Hospitals see shortage of Covid meds as feds hit pause on infusion shipments

As the omicron variant of the COVID-19 virus makes its way across the state, residents are finding that infusion centers are closing down, and many hospitals are experiencing a shortage in antibody infusions. 

The federal government has temporarily stopped shipments of specific treatments – Regen-Cov, bamlanivimab, and etesevimab – citing that the treatments are not effective against the new variant. 

“Circulating SARS-CoV-2 viral variants, including omicron, may be associated with resistance to monoclonal antibodies,” stated the nation’s Office of the Assistant Secretary for Preparedness and Response last week. “… data show that it is unlikely that bamlanivimab and etesevimab administered together or Regen-Cov will retain activity against this variant.” The agency stated that based on that date, it will pause any further allocations of bamlanivimab and etesevimab together, etesevimab alone, and Regen-Cov.

Meanwhile, the office also reports that based on similar cell culture data, the sotrovimab infusions appear to “retain activity against the omicron variant,” a fact that has left sotrovimab in high demand – and facilities experiencing a shortage of that particular treatment. An additional 300,000 doses of sotrovimab will reportedly be available for distribution this month.

HHS states it will prioritize distribution of the infusions based on a number of factors, including the prevalence of Covid in a region, variants, and vaccine rates. Holmes County and Washington County have consistently ranked last and next to last in the state for vaccination rates, according to data from the Florida Department of Health. Officials speculate that, combined with the counties’ status as rural communities, may help hospitals rank higher on the distribution priority list.

Northwest Florida Community Hospital (NFCH) in Chipley and Doctors Memorial Hospital (DMH) in Bonifay are among facilities trying to keep up with the ever-emerging Covid variants.

“Since the beginning of the pandemic we’ve gone through several different monoclonal antibody treatments in the US, – the latest one was brand name Regen-Cov and was our best option for many months,” said Dr. Warren Bailey, DMH Director of Pharmacy and Infection Control.

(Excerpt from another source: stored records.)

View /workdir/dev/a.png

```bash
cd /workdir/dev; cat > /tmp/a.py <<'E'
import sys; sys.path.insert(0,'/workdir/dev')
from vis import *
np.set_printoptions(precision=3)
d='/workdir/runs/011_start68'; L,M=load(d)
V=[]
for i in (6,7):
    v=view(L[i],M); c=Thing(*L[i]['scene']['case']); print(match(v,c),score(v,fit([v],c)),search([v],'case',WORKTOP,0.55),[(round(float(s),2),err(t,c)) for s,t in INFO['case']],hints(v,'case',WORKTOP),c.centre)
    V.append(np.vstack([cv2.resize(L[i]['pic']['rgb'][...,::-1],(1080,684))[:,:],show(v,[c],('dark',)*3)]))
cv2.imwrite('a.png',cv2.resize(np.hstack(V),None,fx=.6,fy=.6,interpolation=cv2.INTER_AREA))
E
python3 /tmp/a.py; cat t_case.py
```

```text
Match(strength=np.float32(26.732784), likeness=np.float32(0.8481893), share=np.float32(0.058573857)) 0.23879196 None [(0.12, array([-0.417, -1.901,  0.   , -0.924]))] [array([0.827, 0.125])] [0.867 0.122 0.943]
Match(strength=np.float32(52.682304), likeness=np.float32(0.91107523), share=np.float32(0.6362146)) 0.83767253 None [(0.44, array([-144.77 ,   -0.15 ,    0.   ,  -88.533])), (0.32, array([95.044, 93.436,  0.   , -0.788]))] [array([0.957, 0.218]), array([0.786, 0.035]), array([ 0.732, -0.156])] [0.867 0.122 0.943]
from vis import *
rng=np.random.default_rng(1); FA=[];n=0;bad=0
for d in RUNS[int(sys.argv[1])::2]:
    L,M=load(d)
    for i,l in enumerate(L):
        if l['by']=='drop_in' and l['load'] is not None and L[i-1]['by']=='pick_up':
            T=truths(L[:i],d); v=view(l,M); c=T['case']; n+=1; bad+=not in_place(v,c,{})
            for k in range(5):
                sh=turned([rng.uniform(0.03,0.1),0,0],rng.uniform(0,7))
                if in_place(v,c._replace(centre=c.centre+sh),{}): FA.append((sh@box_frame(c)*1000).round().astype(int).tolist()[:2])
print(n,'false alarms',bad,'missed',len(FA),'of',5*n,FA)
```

“The omicron variant has changed all that; it is showing much less susceptibility to many of the current monoclonal antibody infusions that are readily available.  DMH has petitioned for shipments of [sotrovimab], but as of yet, have not received any.  As far as I know, no infusion center in the area has it.”

Bailey goes on to say that for those diagnosed with Covid, treatment is now a “multi-factor decision” between the patient and their health care provider, considering vaccination status, risk factors, the incidence of omicron or an older variant in the area, and the risks of getting an infusion that may not help.  

“We will continue to offer Regen-Cov if [the patient has] a physician’s order while supplies last, but the criteria are more stringent and are subject to change based on FDA recommendations.”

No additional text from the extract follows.